We study the storage allocation problem (SAP) which is a variant of the unsplittable flow problem on paths (UFPP). A SAP instance consists of a path P= (V, E) and a set J of tasks. Each edge e∈ E has a capacity c_{e} and each task j∈ J is associated with a path I_{j} in P, a demand d_{j} and a weight w_{j}. The goal is to find a maximum weight subset S⊆ J of tasks and a height function h: S→ R^{+} such that (i) h(j) + d_{j}≤ c_{e}, for every e∈ I_{j}; and (ii) if j, i∈ S such that I_{j}∩ I_{i}≠ ∅ and h(j) ≥ h(i) , then h(j) ≥ h(i) + d_{i}. SAP can be seen as a rectangle packing problem in which rectangles can be moved vertically, but not horizontally.

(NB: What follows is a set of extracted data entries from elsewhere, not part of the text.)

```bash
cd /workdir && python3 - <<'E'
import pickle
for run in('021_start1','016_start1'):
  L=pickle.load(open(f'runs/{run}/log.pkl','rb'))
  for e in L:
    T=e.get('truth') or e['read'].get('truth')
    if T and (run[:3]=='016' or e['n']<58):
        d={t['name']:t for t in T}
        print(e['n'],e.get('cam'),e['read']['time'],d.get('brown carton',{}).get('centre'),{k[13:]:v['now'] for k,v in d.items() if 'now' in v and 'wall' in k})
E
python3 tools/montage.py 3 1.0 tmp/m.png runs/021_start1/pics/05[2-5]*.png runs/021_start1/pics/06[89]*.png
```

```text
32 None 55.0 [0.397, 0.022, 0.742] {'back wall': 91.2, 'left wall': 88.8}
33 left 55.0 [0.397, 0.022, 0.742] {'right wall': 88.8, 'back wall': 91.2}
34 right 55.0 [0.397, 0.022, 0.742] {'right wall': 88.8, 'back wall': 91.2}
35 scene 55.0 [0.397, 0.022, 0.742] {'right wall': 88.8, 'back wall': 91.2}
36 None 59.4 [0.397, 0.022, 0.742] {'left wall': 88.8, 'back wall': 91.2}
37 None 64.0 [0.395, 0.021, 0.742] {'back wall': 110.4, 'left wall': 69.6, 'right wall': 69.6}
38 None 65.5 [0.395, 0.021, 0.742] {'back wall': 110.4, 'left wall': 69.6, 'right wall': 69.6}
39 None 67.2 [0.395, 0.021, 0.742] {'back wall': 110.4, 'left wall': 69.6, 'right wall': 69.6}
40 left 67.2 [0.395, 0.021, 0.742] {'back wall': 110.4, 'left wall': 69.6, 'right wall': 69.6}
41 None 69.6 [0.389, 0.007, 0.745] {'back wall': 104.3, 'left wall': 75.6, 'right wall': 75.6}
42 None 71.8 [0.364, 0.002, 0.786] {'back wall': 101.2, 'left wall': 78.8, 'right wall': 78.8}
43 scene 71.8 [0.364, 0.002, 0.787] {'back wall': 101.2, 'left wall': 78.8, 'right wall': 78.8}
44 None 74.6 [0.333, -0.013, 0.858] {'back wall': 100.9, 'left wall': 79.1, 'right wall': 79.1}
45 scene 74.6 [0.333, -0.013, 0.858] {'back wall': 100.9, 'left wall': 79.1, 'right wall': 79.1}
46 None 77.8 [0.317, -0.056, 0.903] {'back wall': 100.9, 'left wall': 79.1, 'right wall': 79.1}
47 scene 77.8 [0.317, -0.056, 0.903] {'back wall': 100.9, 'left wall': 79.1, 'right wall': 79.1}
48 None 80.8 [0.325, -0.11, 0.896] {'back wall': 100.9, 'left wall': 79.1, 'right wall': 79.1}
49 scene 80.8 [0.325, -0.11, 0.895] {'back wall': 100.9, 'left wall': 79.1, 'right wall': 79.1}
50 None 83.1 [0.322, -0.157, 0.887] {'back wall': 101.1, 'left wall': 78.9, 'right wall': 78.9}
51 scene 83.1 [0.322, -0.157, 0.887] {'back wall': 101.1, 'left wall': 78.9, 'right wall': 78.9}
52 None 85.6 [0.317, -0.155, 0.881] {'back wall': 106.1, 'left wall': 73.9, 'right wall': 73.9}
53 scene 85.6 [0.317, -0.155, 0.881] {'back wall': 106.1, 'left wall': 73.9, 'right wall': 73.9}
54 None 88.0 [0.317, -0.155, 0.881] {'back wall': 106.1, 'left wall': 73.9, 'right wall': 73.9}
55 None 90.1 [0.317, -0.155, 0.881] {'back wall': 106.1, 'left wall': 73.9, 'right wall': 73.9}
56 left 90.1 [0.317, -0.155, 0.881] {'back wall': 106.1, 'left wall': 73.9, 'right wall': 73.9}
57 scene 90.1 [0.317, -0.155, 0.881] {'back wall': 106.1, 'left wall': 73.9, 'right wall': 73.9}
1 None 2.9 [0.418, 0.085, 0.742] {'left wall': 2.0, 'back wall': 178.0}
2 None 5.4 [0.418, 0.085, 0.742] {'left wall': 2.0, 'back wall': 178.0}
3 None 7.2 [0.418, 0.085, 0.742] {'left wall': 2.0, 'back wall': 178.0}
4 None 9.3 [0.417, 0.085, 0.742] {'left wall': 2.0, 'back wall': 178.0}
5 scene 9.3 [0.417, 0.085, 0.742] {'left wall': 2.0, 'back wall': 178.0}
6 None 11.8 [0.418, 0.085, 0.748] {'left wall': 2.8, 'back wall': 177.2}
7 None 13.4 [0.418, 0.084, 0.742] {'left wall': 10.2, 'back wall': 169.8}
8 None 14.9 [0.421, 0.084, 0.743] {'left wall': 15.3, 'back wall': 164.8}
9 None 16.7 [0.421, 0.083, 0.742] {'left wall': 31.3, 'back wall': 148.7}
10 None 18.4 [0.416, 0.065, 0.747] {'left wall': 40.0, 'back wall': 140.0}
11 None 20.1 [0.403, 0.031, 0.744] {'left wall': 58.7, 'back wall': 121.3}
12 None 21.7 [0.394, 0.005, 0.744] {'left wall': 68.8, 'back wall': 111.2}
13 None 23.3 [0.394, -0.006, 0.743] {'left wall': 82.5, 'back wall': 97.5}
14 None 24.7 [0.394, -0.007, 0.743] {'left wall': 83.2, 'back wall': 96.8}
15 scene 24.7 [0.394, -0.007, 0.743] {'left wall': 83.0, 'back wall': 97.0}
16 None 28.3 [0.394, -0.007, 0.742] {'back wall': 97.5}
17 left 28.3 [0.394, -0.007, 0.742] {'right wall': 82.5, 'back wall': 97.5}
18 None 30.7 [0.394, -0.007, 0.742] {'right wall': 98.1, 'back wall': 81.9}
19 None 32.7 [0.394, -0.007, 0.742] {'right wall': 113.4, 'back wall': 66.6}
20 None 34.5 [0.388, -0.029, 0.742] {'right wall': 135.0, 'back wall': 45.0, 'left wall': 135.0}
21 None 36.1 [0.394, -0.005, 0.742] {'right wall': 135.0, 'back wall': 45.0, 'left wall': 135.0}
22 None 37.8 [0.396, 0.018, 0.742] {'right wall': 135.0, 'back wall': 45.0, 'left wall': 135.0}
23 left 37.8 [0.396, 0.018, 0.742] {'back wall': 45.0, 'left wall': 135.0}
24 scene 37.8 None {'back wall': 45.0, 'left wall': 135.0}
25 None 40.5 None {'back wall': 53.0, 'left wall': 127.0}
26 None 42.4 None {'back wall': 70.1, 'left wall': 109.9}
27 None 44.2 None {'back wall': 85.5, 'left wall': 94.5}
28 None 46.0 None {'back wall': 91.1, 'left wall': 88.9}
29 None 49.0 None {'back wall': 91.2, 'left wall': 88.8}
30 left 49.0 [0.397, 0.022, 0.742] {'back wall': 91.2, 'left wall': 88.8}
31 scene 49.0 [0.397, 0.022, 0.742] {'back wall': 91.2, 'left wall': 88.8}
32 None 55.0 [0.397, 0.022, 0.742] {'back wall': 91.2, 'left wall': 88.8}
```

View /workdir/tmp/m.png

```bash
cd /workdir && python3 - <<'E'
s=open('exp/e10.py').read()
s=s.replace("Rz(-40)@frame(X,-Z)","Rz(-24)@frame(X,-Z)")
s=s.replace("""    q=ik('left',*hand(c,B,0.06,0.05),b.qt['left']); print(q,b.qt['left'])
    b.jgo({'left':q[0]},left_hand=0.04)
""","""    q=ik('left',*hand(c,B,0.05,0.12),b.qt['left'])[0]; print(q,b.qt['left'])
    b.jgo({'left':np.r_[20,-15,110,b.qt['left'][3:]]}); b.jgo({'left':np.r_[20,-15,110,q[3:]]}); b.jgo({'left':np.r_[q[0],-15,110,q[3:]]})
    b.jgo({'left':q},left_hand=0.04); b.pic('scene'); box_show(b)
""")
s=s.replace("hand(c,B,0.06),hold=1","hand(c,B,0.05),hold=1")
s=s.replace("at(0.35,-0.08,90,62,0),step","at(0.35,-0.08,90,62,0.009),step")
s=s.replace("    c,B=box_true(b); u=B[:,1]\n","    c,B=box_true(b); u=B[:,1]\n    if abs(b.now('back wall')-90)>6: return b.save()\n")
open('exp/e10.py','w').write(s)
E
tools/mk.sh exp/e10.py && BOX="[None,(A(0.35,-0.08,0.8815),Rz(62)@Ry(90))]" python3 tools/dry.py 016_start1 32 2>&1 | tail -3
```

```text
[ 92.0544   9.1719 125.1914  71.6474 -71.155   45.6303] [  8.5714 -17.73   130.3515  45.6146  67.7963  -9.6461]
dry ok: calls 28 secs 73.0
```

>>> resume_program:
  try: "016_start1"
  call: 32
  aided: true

We present a polynomial time (9 + ε) -approximation algorithm for SAP. Our algorithm is based on a variation of the framework for approximating UFPP by Bonsma et al. [FOCS 2011] and on a (4 + ε) -approximation algorithm for δ-small SAP instances (in which d_{j}≤ δ· c_{e}, for every e∈ I_{j}, for a sufficiently small constant δ> 0). In our algorithm for δ-small instances, tasks are packed carefully in strips in a UFPP manner, and then a (1 + ε) factor is incurred by a reduction from SAP to UFPP in strips. The strips are stacked to form a SAP solution. Finally, we provide a (10 + ε) -approximation algorithm for SAP on ring networks.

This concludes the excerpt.